Hellaro | Film

In movies to be precise. There is something to be said about the musical genre. Often times, it’s mistaken for a film where characters are always smiling or just simply singing or dancing their emotions as they come. Yes it is that but it’s also more. To illustrate this point I’m going to use a film from a film industry that at the same time uses it to great effect and completely botches it. Indian cinema.

Hellaro, is a Gujarati Language film inspired by a folk tale about a village that worships a goddess with songs and dance but refuses to let its women take part in any of the dancing and the singing. Women are also pushed to a further end of the extreme by doing all the work and when they take small breathes, any calamity that befalls is blamed on their “vile” actions. It’s an interesting film to watch but that’s a thing for another time.

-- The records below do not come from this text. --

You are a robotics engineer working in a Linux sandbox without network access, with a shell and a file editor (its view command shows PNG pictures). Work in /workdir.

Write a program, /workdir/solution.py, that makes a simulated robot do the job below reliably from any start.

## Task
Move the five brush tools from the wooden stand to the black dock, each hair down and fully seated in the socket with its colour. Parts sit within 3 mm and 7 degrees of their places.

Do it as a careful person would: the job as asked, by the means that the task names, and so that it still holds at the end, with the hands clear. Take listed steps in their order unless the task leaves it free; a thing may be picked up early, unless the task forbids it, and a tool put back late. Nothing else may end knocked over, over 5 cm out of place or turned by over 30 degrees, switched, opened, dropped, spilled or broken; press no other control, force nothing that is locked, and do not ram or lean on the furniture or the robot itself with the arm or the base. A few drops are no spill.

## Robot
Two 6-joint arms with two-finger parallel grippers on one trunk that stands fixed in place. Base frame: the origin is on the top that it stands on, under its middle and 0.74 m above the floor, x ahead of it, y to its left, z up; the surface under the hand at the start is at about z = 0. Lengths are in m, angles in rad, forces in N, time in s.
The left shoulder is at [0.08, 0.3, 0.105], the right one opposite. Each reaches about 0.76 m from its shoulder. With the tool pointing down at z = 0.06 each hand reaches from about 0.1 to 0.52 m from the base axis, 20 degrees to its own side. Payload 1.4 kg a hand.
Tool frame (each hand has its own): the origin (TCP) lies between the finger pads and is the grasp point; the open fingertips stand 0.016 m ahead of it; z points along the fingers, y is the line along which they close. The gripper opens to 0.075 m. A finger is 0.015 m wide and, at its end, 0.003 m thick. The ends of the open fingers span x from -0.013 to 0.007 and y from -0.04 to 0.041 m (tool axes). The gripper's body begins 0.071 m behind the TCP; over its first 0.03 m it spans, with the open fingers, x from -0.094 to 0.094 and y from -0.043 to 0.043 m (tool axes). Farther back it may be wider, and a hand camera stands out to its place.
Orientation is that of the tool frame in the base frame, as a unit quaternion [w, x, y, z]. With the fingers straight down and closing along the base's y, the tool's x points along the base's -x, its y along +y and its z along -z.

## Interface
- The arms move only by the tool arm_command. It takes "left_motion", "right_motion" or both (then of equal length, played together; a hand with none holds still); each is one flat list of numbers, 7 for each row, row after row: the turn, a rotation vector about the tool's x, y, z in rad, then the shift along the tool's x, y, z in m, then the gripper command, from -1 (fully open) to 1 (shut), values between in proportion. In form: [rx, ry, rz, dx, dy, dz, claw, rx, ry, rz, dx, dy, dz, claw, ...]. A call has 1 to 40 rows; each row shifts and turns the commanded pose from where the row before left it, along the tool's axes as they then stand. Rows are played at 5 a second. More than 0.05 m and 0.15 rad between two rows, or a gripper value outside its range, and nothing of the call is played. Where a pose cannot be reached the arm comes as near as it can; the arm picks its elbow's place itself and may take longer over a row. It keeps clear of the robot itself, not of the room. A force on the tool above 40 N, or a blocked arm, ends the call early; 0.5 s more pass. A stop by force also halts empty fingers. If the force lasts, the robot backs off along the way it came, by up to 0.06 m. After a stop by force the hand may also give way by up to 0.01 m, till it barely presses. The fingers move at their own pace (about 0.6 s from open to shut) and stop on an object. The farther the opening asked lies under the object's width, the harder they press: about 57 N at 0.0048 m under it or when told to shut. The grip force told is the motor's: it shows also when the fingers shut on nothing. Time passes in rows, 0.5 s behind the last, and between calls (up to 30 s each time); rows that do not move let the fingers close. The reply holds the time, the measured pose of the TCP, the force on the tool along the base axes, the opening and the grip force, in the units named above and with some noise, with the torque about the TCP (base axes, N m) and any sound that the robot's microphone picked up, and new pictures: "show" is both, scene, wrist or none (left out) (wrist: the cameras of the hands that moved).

The story kicks in when Manjhri arrives after being giving her hand in marriage to this soldier in a village in Gujarat. And in that village, elders absolutely forbid women to play Garba. A dance game performed during religious festivities to honour the feminine nature and the womb.

As perplexing as that sounds, this premise drives the women in the village to seek freedom in whichever ways they can. Mostly when they collect water from a nearby river. There they take the time to talk about their troubles and be themselves. In the village, the widows are told to never leave the house, wives are supposed to close the doors while the men dance, sing, drink and socialize. On the way to the river is the only time they get to breathe a little.